20. Look, Honey, Peaches - on the way to the coast you see lots of hand- painted signs for fruit stands selling corn, tomatoes, peaches, honey, boiled peanuts, lots of good things. but growing up i always thought the signs were funnier than that, and that they meant "Look, honey: peaches!" as though that's what one person in a passing car would be saying to the other person in the car.

21. Replacement Parts - this song was written and recorded for the I Hope Your Heart is Not Brittle but never made it to the record. then it was listed as a bonus track on the Japanese version, but it wasn't actually this song! So here it is, for real.

22. It's All Over Now, Baby Blue - we've covered other dylan songs, but something about this song, perhaps the line "strike another match, go start anew", particularly resonated after the 2004 election. i recorded it solo and then it only took us 4 years to learn how to play it live, which we did recently. it's got a lot of words. so do these notes. that's all for now!


Disc Three Notes

1.Slant Roof - i used to crank out lots of little instrumentals like  this on this old Gretsch New Yorker hollow-body, with a little casio thrown in for good measure. this and Flat Roof were made to bookend  the "Hello" CD series EP that i did....Laura Cantrell's CD in that series was really good.

2.Weed Hopper - from the same lineup that brought you such oddities  as "La Pelicula", this is a new wave number that features Ben Barwick (of Ashley Stove fame) on vocals and guitar. i'm playing the Farfisa.  what's it about? mowing the lawn? soccer? i can't tell!

3.A Faithless Auld Lang Syne - first appeared on the Looking for a  Power Supply EP that came out in Spain, i always forget about the  horn part until it arrives somewhat shakily halfway through. recorded  in a little office above the Orange County Social Club in Carrboro, NC.

4.Books for Any Occasion - a Jim Wilbur-penned number recorded  probably 1990. i'm playing percussion and noodling on the lead  guitar. great
lyrics!

5.Clean Barrell - you can hear the end of some other forgotten  number as this one starts...probably supposed to be a noise rocker  but it never quite achieves full momentum in that direction.

6.Following Footprints - there was a cassette label in Richmond, VA  called Tenderette, this recording of one of my favorite Honor Role songs was for them. the original riff as played by Pen Rollings  kills, as does Bob Schick's delivery, though you'd never know it from  this version.

7.Echoes Myron - a jangly version of one of my favorite GBV songs,  complete with harmonies sung slightly out of my range and the odd  synth line.
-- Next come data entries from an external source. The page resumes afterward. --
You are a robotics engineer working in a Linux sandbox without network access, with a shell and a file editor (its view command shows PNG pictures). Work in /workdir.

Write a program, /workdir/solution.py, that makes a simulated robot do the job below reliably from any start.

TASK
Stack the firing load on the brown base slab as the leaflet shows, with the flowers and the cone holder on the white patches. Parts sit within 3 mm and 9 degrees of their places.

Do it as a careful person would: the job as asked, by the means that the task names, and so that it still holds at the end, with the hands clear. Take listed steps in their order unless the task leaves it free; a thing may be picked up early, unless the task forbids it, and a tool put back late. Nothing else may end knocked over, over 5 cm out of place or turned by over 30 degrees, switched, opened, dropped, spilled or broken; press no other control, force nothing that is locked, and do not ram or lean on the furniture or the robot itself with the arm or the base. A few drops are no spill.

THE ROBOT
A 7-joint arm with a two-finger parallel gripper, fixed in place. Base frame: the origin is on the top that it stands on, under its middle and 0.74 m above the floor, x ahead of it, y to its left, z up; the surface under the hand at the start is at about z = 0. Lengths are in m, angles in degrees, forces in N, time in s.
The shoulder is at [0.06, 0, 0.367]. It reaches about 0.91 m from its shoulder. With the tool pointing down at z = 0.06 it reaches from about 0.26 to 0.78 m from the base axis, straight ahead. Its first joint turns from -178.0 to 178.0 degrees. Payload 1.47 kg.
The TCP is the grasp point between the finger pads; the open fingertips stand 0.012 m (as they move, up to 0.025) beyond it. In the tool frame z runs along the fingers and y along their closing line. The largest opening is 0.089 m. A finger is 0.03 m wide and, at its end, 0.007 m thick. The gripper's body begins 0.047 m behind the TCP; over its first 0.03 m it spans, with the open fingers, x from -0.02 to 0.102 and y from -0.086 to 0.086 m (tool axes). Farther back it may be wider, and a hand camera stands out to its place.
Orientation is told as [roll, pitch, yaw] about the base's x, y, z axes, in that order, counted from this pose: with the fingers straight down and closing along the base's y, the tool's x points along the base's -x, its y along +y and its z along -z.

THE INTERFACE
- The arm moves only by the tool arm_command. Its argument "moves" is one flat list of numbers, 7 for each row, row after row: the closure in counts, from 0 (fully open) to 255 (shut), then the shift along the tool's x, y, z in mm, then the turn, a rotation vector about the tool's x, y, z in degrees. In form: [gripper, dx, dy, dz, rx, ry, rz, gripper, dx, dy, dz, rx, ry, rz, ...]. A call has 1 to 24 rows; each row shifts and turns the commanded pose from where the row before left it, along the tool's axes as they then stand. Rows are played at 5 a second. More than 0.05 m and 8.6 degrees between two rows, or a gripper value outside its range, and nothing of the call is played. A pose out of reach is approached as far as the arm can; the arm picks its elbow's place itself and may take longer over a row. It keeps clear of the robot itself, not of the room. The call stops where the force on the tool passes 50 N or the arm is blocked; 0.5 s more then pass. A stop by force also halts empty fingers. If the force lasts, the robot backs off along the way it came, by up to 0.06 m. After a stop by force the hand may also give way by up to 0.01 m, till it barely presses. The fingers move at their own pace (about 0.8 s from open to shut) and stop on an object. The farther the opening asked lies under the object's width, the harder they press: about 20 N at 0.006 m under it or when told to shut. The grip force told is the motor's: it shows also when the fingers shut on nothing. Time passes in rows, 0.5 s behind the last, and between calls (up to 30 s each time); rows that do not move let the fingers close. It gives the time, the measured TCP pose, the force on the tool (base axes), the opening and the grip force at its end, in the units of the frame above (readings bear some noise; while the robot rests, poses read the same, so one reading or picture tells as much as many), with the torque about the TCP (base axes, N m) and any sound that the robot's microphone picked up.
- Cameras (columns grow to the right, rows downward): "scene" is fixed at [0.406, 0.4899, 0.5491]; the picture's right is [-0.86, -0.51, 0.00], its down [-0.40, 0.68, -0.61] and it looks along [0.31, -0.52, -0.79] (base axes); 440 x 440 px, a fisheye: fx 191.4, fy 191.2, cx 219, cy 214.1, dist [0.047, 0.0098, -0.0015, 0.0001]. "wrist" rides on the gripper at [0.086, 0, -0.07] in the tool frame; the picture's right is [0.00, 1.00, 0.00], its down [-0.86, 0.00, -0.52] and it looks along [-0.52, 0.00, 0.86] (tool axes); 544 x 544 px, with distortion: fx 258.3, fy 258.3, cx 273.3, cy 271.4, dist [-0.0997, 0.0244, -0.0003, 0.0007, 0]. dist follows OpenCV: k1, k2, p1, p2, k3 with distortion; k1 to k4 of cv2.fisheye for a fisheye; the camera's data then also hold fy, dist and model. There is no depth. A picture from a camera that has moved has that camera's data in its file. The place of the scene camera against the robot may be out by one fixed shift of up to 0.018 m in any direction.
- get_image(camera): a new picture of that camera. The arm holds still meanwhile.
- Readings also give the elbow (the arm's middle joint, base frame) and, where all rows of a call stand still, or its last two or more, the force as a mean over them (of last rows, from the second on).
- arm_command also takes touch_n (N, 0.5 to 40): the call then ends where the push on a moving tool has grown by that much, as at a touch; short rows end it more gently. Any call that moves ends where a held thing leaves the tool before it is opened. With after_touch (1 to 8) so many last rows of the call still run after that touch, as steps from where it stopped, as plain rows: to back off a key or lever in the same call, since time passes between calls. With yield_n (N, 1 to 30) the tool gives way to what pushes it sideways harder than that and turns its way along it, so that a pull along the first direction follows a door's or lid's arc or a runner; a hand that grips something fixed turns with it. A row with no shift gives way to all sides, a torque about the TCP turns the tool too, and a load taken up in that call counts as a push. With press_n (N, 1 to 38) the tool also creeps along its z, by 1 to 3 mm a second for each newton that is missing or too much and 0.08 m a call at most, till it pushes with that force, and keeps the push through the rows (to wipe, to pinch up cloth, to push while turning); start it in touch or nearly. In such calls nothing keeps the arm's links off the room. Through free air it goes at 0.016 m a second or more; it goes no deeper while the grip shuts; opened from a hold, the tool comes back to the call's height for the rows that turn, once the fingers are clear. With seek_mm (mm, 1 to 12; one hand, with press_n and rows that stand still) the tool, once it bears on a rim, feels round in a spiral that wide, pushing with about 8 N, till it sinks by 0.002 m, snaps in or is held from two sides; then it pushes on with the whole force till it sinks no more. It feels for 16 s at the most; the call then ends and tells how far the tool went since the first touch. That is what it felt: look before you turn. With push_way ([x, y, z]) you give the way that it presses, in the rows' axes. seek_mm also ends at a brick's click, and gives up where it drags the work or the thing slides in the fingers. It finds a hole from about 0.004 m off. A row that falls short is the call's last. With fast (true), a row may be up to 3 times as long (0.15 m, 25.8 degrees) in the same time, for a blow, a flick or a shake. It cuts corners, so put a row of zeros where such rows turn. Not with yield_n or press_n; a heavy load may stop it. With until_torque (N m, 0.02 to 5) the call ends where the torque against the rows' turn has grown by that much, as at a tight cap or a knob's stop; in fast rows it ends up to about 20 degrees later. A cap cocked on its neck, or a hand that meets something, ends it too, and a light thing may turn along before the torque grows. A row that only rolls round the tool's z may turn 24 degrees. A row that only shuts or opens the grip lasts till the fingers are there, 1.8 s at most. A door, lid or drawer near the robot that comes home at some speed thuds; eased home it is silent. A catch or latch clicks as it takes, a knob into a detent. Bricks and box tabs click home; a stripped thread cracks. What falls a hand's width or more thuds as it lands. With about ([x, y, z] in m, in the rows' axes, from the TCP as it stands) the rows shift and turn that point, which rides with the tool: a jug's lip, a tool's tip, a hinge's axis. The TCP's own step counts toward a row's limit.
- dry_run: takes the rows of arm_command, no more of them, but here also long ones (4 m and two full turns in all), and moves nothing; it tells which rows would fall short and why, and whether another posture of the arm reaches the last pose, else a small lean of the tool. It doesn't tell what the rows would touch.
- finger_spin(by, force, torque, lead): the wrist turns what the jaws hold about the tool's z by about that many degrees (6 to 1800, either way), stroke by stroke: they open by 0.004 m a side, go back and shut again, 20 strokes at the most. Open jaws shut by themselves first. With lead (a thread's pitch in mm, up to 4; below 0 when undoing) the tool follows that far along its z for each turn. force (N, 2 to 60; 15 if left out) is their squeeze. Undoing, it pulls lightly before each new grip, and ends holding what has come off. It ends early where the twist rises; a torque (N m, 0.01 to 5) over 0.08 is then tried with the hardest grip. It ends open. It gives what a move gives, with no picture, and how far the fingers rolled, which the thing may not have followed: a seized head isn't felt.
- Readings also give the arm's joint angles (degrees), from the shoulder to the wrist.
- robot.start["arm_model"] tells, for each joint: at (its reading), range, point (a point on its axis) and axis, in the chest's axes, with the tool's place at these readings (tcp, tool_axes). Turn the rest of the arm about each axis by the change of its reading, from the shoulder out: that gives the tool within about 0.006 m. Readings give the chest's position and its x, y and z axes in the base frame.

8.Duck 96 - an instrumental recorded during the Nature of Sap  sessions at Duck Kee Studios (by this time relocated from Raleigh to  Mebane, NC)...features a song-long timbale solo from Matt McCaughan  and absolutely no vocals.  there were going to be vocals originally,  i just couldn't figure out where to put them, which left me with a  really long instrumental.

9.Peace, Love, and Understanding - this is what Bricks would have  sounded like covering this song, in fact i'm not entirely sure that  Andy Webster wasn't around when we did this at my house. i think it's  mostly me and Wilbur (on percussion). i had the pleasure of seeing  Nick Lowe play a lovely solo version of this recently.

10.Jetlag - a Jim Wilbur song from the same era as "Too Trashed to  Smoke", actual drums played by me i think, it's about what it sounds like, Jim getting sick on whiskey at his brother's wedding, though  it's probably also about so much more.

11.Flat Roof - the companion to Slant Roof. love that Casio kick drum.